50th Anniversary of the first Moon Landing

This year we celebrate the 50th anniversary of the moon landing. It was July 20, 1969, when Armstrong and fellow astronaut Buzz Aldrin made cosmic history as they became the first humans ever to stand and walk on a heavenly body not called Earth.

Here is a look back at that amazing achievement……

Apollo 11 lifted off from Launch Pad 39A at Kennedy Space Center in Florida on July 16 and returned to Earth on July 24, splashing down in the Pacific Ocean after traveling a total of 953,054 miles in eight days, three hours and 18 minutes.
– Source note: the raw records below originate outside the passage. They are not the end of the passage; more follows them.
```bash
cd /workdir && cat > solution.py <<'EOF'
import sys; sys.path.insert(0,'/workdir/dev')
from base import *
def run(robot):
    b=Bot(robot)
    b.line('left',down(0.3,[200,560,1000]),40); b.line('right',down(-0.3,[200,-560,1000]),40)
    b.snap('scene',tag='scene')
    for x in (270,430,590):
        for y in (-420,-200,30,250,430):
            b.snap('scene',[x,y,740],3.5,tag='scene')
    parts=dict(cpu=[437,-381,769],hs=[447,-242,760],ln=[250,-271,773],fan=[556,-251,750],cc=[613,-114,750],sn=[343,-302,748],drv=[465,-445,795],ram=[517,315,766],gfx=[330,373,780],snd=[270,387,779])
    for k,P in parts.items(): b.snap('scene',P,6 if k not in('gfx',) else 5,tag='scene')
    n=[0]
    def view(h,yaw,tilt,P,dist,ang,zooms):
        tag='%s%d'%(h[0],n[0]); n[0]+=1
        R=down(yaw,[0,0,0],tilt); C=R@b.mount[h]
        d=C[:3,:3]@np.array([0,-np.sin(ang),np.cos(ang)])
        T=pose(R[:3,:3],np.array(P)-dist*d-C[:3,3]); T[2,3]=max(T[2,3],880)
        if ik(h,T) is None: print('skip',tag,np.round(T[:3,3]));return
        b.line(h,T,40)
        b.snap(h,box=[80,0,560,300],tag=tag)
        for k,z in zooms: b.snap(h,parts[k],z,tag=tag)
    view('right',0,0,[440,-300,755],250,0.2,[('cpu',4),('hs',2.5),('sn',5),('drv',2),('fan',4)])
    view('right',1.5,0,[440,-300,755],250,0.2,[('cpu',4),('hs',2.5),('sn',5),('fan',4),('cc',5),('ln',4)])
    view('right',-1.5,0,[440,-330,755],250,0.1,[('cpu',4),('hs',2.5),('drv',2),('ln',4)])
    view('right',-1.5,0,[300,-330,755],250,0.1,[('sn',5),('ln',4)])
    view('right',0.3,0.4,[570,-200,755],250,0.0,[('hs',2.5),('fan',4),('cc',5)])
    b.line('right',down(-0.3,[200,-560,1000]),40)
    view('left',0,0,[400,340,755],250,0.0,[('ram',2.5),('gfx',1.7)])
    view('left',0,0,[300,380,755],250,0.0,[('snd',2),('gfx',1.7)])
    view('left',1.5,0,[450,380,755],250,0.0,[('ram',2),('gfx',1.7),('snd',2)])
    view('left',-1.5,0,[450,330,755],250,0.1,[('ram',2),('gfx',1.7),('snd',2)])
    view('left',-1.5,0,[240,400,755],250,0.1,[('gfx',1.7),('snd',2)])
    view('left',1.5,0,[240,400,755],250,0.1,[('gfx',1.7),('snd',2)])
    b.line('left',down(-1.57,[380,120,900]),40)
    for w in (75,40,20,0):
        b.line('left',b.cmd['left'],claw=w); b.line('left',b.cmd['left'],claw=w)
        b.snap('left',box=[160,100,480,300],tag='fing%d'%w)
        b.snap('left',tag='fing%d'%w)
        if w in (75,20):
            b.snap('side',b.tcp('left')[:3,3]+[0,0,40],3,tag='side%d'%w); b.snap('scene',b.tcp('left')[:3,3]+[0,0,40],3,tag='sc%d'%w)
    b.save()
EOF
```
On July 20, the astronauts touched down in the moon’s Sea of Tranquility. About four hours later, Captain Neil Armstrong stepped out, just before 11 p.m. on the 20th, which happened to be a Sunday. Armstrong was outside for about two and a half hours, with Buzz Aldrin joining him for about an hour and a half. They were on the moon for a total of 21 hours, 36 minutes before returning to orbit to rejoin the third member of the crew, Michael Collins, who’d been watching and waiting.

The pair never ventured more than 300 feet from the lunar module and worked under a 200-degree sun, Armstrong and Aldrin like tourists everywhere took lots of photos and video, as well as gathered as many souvenirs in the form of moon rocks and soil samples as they could. They even took the time to  set up a couple of rudimentary experiments, including one to measure seismic activity and another as a target for Earth-based lasers to measure the Earth to moon distance which was able to return data for a period of 71 days. They left behind an American flag, some of the most famous footprints in history, a coin-size silicon disc etched in microscopic detail with messages from world leaders and a small plaque that read, “We came in peace for all mankind.”